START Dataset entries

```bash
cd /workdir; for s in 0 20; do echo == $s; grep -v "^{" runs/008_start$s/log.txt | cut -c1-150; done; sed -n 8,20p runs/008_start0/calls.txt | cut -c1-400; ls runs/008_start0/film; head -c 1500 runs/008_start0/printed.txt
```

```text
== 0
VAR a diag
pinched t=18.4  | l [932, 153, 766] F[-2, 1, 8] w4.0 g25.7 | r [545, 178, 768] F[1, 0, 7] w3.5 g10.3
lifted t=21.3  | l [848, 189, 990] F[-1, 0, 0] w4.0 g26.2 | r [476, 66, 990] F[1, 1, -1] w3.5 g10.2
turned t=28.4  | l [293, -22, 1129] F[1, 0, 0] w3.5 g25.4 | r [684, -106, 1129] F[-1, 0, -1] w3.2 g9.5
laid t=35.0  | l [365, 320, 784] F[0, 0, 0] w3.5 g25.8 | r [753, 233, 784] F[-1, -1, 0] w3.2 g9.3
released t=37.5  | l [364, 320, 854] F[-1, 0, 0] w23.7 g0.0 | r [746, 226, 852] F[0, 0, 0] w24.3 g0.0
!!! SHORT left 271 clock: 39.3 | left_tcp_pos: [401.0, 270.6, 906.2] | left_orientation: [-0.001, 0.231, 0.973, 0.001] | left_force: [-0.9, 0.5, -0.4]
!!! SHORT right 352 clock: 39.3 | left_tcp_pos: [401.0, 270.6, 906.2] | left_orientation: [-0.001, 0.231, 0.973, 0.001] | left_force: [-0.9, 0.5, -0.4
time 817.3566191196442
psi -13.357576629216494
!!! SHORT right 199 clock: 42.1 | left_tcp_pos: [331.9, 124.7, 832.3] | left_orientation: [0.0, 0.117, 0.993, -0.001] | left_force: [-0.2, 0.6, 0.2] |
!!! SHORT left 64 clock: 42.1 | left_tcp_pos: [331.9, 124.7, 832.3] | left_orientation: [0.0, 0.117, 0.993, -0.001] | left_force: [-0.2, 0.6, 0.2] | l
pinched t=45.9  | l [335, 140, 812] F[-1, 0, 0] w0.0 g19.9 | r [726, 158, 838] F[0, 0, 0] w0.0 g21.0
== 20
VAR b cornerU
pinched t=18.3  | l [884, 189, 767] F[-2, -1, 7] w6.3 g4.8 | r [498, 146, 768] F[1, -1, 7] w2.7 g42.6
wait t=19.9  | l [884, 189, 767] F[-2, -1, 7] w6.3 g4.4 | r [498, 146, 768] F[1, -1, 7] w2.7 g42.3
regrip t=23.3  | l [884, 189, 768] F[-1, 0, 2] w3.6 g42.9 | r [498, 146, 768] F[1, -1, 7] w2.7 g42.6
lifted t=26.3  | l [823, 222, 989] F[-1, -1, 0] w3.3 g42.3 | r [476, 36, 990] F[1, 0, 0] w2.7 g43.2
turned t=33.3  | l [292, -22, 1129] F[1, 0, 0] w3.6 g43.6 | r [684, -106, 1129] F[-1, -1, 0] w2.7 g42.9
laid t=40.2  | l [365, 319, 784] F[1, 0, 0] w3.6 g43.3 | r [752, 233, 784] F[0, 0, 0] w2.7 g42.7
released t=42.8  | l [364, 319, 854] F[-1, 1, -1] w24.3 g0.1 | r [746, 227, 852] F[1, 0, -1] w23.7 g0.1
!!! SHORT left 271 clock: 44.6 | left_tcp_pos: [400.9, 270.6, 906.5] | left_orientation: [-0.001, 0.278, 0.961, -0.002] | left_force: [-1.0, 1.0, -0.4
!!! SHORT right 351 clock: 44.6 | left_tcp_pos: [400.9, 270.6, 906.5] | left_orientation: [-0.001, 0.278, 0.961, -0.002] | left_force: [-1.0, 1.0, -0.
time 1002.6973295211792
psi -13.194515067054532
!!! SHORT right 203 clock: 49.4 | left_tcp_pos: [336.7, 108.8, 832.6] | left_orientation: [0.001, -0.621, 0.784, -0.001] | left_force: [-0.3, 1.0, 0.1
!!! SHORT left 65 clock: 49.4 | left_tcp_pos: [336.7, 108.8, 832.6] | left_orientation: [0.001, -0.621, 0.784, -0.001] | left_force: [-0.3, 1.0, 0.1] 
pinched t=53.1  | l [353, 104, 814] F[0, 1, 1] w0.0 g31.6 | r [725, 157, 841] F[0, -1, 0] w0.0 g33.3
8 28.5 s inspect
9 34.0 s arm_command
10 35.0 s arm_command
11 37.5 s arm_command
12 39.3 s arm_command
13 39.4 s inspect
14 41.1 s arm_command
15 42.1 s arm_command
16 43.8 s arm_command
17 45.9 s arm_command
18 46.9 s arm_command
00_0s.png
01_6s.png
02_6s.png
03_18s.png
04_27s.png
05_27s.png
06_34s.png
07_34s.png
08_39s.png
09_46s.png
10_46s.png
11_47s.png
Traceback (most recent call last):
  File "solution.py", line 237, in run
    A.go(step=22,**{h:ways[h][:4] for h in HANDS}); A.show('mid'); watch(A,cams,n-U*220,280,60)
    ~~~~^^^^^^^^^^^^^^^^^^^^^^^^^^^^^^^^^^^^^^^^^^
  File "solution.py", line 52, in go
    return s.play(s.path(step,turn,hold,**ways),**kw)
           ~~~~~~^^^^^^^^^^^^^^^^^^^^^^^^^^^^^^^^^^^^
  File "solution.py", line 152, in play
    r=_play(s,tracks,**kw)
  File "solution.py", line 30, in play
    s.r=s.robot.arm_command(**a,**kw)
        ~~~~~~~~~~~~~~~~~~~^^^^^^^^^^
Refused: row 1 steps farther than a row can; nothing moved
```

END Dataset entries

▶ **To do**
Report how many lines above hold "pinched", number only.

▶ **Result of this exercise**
4